The United States announced late on Tuesday that it was releasing 250,000 barrels of oil from its strategic reserve to help cover lost production.

There was no oil production on Tuesday in the Gulf of Mexico region, where a quarter of US oil is normally produced, the US Department of the Interior said. Ninety-five percent of natural gas production was also offline.

The threat from Gustav had raised grim memories of the 2005 hurricanes Katrina and Rita which damaged or destroyed about 165 of around 4,000 oil platforms in the Gulf. Damage this time appeared to be much less severe.

This news is helping to put downward pressure on oil prices, already down almost 30% from the highs set just a couple of months ago.
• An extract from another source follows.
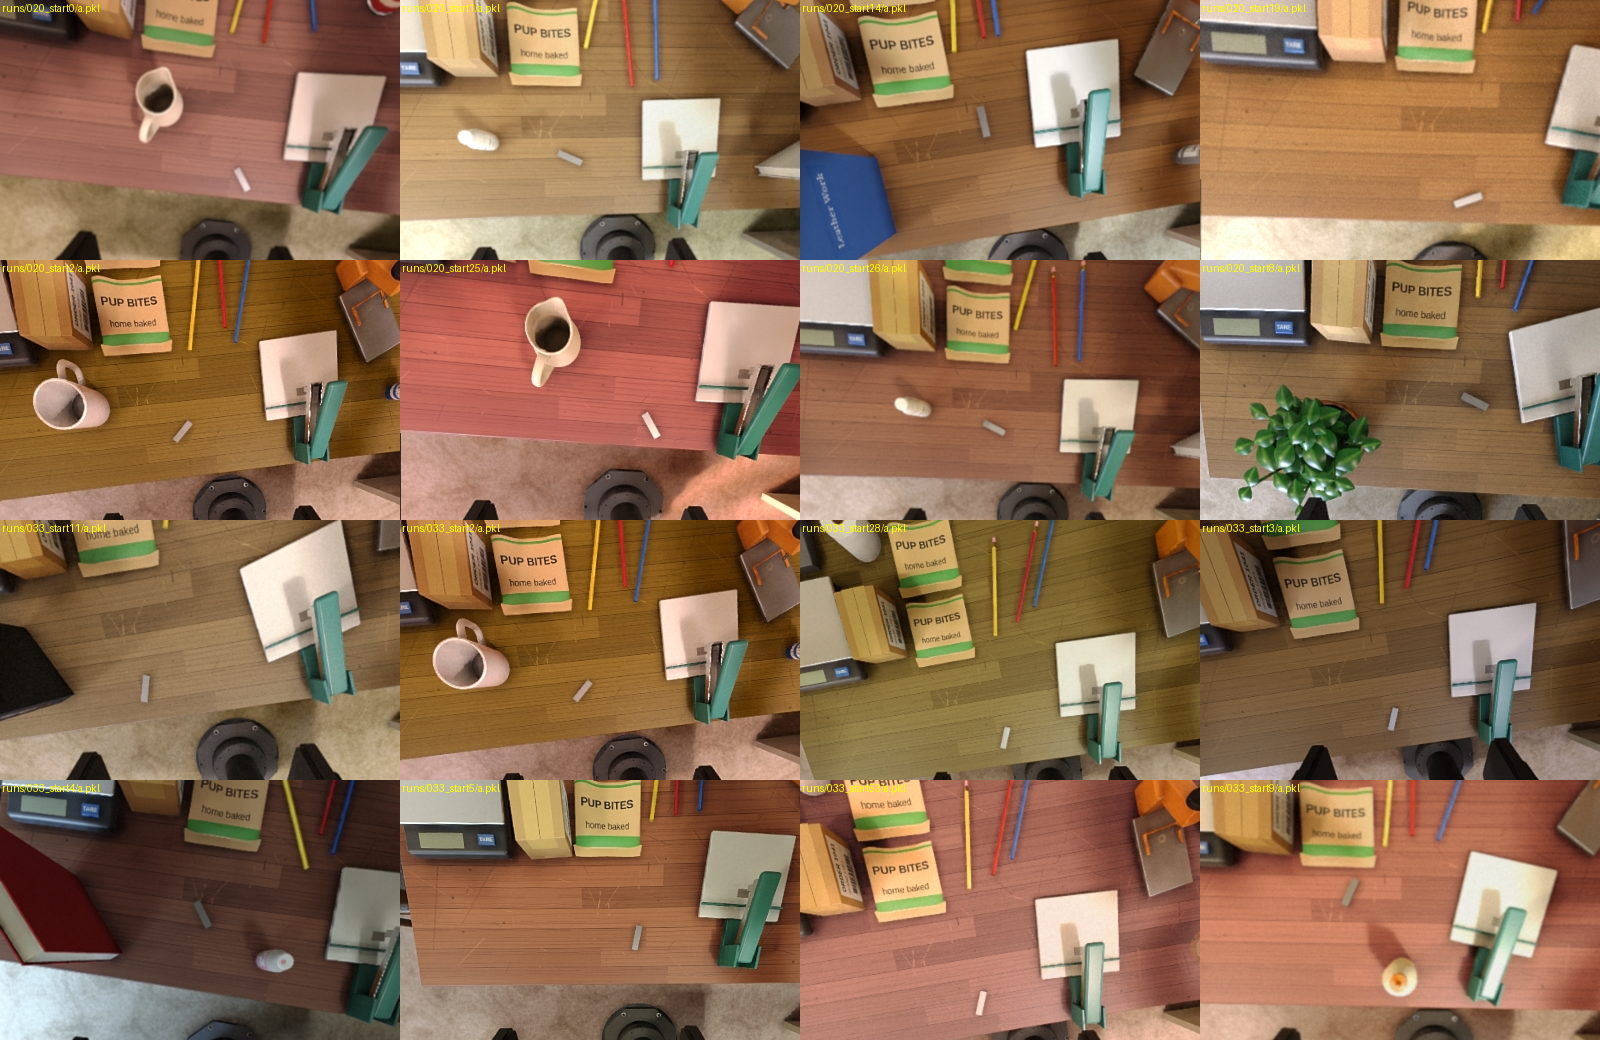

Long-term, I certainly don’t believe the oil bull is dead, but a lot of people are learning a very hard lesson about commodities trading: You can go from rich to poor very quickly. I have heard some in the “peak oil now” camp argue that it is a no-brainer to invest in oil futures, because 5 years from now oil is going to be $400 a barrel. That may very well be true, but there will be a lot of ups and downs in the short-term that make the long-term strategy difficult to realize. Those who bought oil contracts at $147 and are still holding them now understand what I mean.

31 thoughts on “SPR is Being Tapped”

  1. ” I have heard some in the “peak oil now” camp argue that it is a no-brainer to invest in oil futures, because 5 years from now oil is going to be $400 a barrel.”

    Peak oilers are so fun. What happens when oil prices are going up? “Its because we are experiencing the first wave of true peak oil supply demand constraints” What happens when oil prices go down? “Short term pricing means nothing” What happens when we arent falling off that supply cliff they’ve been calling for a while? First, you take all your old incorrect peak oil models, adjust them to fit current trends, and republish! Then take the current estimates for the price of crude during peak oil and double it. “Yeah, that’ll get em talking again. You thought $200 oil was a lot. Whaddaya think about $400? If that doesnt scare ya, then we’ll throw in $800 oil.”

    Get off it already. Its getting really old.

  2. And oil five years from now could be at $60. That could very well be true also — in fact, far more likely than $400. We have already seen immediate demand destruction at $147, and faltering demand above $100. How on earth would oil go to $400?
    Even doomers concede total liquids production likely will rise for at least two years more, and they avoid counting biofuels, which likely will reach 7 mbd by 2015 — although recent news on palm grove output suggests the palm guys are getting huge improvement in yields. Selective breeding is resulting in palm trees with double the old output (and yes, I am concerned about forests).
    Others predict that total liquid (non biofuel) output will rise to at least 2015.
    Meanwhile, demand fom the developed world will likely be less every year, not more, at these prices.
    The EV is the death ray for OPEC and speculators. Imagine a world in which most new cars are EVs. That is the world we will have if oil stays above $100. It is a world of continuously declining demand for oil.
    I just don’t see how how this sets up for $400 a barrel, barring geopolitical strife.
    I do see a world with less pollution, cleaner city air and quieter streets. I like what I see.

  3. “I just don’t see how how this sets up for $400 a barrel,”

    Benny,

    Oil is in demand for things other than transportation. In fact, one might say that using oil and natural gas for the petrochemical industry is even more important for the future than using oil for transportation.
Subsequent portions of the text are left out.